8. The Dreyfus Research Growth Fund (DREQX) has traditionally taken a slow-and-steady approach, but it pulled away in 2010, returning 23 percent. It invests in stocks selected by a team of core research analysts. Its analyst show nowadays a preference for technology companies like Apple that has been a major contributor to the fund's outstanding performance. The fund has returned 13.63 % over the past year, 3.83 % over the past three years, and 2.64 % over the past decade.

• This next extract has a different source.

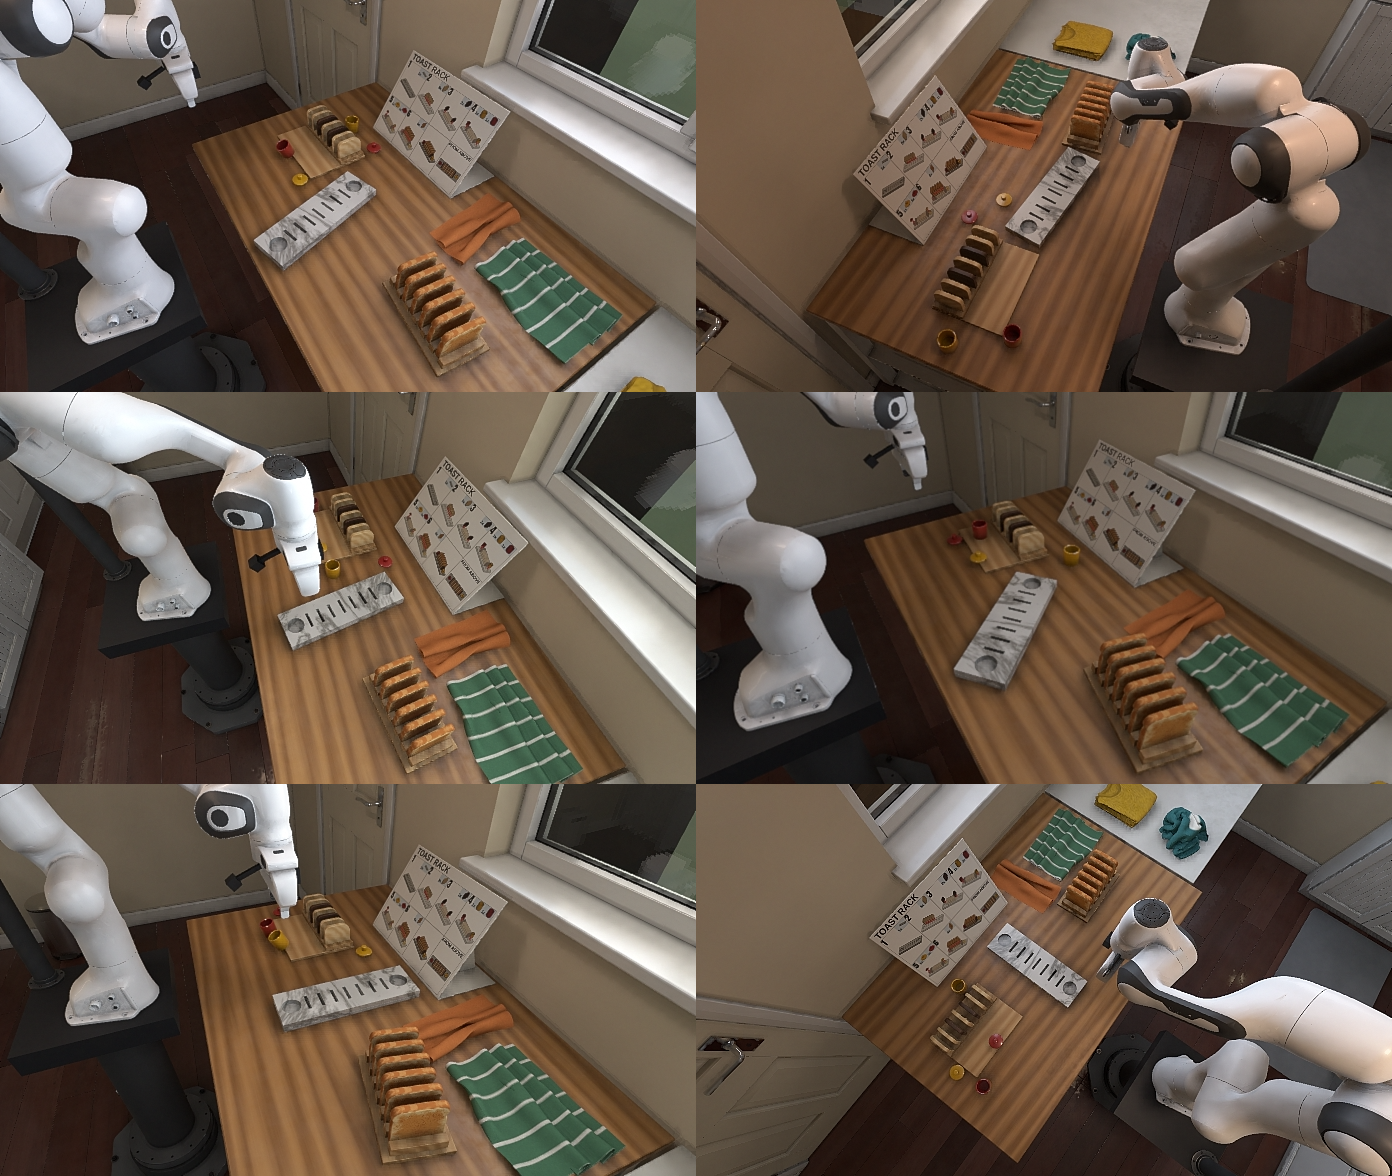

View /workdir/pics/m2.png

9. The Buffalo Growth Fund (BUFGX) invests in the largest U.S. companies, while focusing on U.S. companies with growing foreign profits. Its portfolio consists of companies that earn at least 40 % of their revenue abroad. It has overweight positions in information hardware companies, like MKS Instruments and Qualcomm, and industrial materials companies, such as 3M and Fluor, the products of which are demanded worldwide. The fund has returned 10.08 % over the past year, 2.87 % over the past three years, and 2.95 % over the past decade.

10. The Templeton Global Bond Fund (TPINX) owns government bonds with attractive valuations from countries throughout the world. It invests in Asia and other emerging markets, and developed markets with low debt-to-GDP ratios like Australia. It is underweight traditional sectors like the euro-zone and Japan. The fund has returned 9.30 % over the past year, 12.85 % over the past three years, and 12.26 % over the past decade.

Source of performance data:, 08.08.2011. Returns are annualized.
Current performance of the stock funds reflects a selling panic on the stock exchange on August 05, 2011 caused by fears of a slowing recovery.